FIGURE 10. — **FXXLF and F-box related sequences in AR, MAGE-11, TIF2, Skp1, and Skp2.** A, FXXLF-like motifs include AR-(15–36) FXXLF motif ²³FQNLF²⁷ that mediates the androgen-dependent AR N/C interaction with AF2 (6) and interaction with MAGE-11 (7). MAGE-11-(252–273) FXXIF motif ²⁶⁰FPEIF²⁶⁴ interacts with the AD1 region of TIF2. TIF2-(325–346) FXXIY motif ³³³FSQIY³³⁷ function is unknown. Skp1-(93–114) FXXIL motif ¹⁰¹FELIL¹⁰⁵ is in a region that interacts with the Skp2 F-box (43). Acidic and basic residues (*blue*) flank the FXXLF-like motifs (*red*). B, F-box related sequences have predicted α-helical structure and relatively conserved spacing of two acidic residues (*blue*) and multiple hydrophobic residues (*red*). F-box-like sequences similar to the cyclin F F-box-(35–73) include MAGE-11 F-box-(329–369) that interacts with the AR FXXLF motif, Skp2 F-box-(99–139) that interacts with a region that contains the Skp1 FXXIL motif (43), and TIF2 AD1 F-box-(1073–1112) that interacts with the MAGE-11 FXXIF motif.
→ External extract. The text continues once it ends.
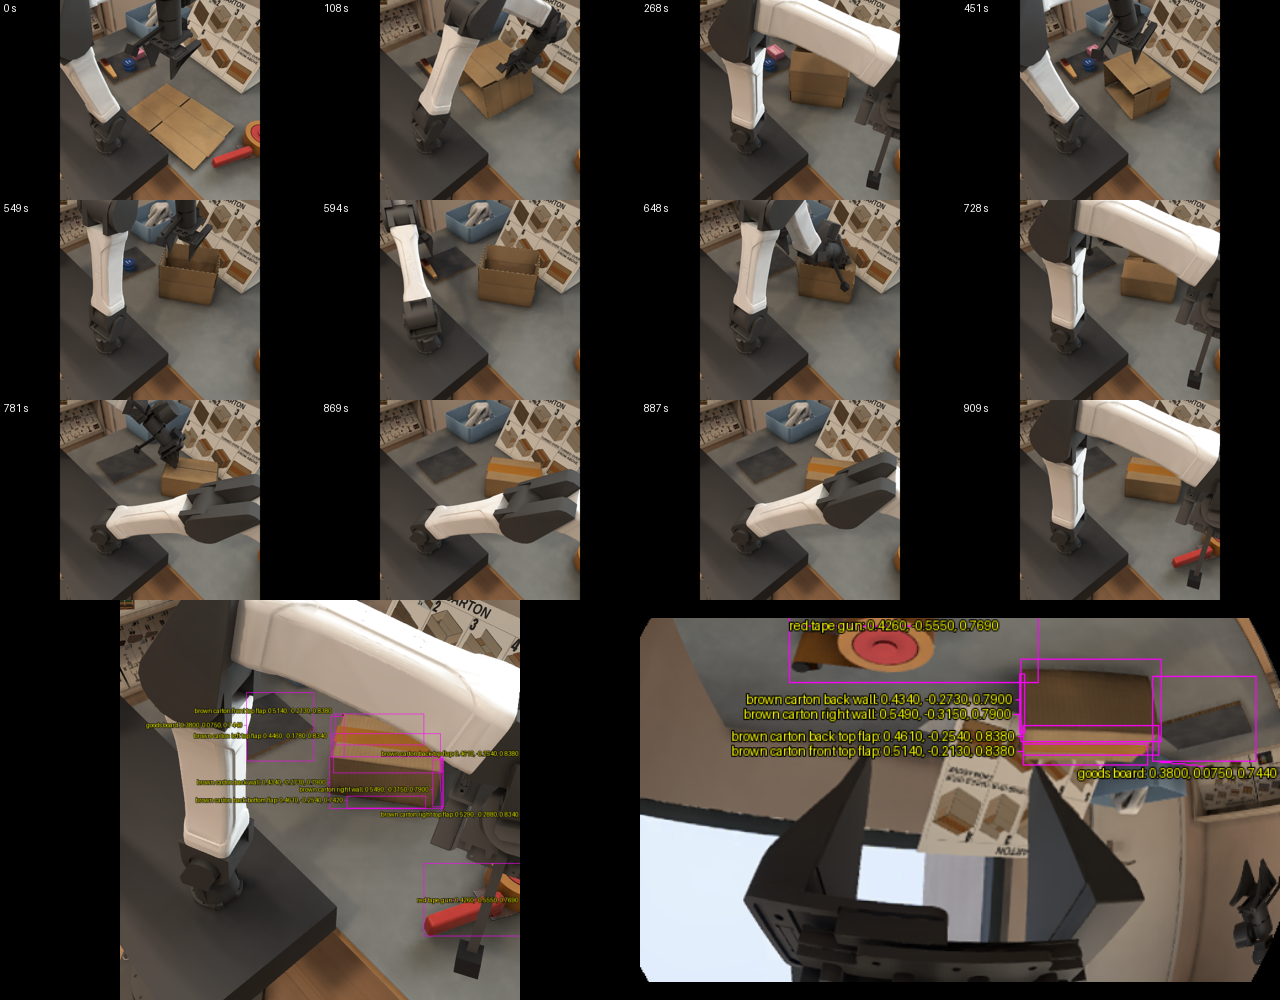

Interaction between MAGE-11 and the AD1 region of TIF2 was indicated by the coimmunoprecipitation of HA-MAGE-(112–429) with FLAG-TIF2.8-(1011–1179) (Fig. 11A, top panel, lane 2). Coimmunoprecipitation of TIF2-AD1 and MAGE-11 was not eliminated by single F260A and F264A mutations in the ²⁶⁰FPEIF²⁶⁴ region of HA-MAGE-(112–429) (Fig. 11A, lanes 3 and 4) or HA-MAGE-(112–276) (data not shown). However, the MAGE-11-dependent increase in GAL-TIF2.1-(624–1287), and the increase in GAL-TIF2-(624–1179)-m123 activity, was inhibited by the F260A or F264A mutations in MAGE-11 (Fig. 11B). These same mutations also inhibited the TIF2-dependent increase in AR (Fig. 11C) and ARΔ120–472 transcriptional activity (Fig. 11D). In mammalian two-hybrid assays, interaction between GAL-MAGE-(251–272), a short fusion peptide that contains the MAGE-11 FXXIF motif, and VP-TIF2.1-(624–1287), but not VP-TIF2.2-(1288–1464) (Fig. 11E), provided evidence that the MAGE-11 FXXIF motif mediates an interaction with TIF2.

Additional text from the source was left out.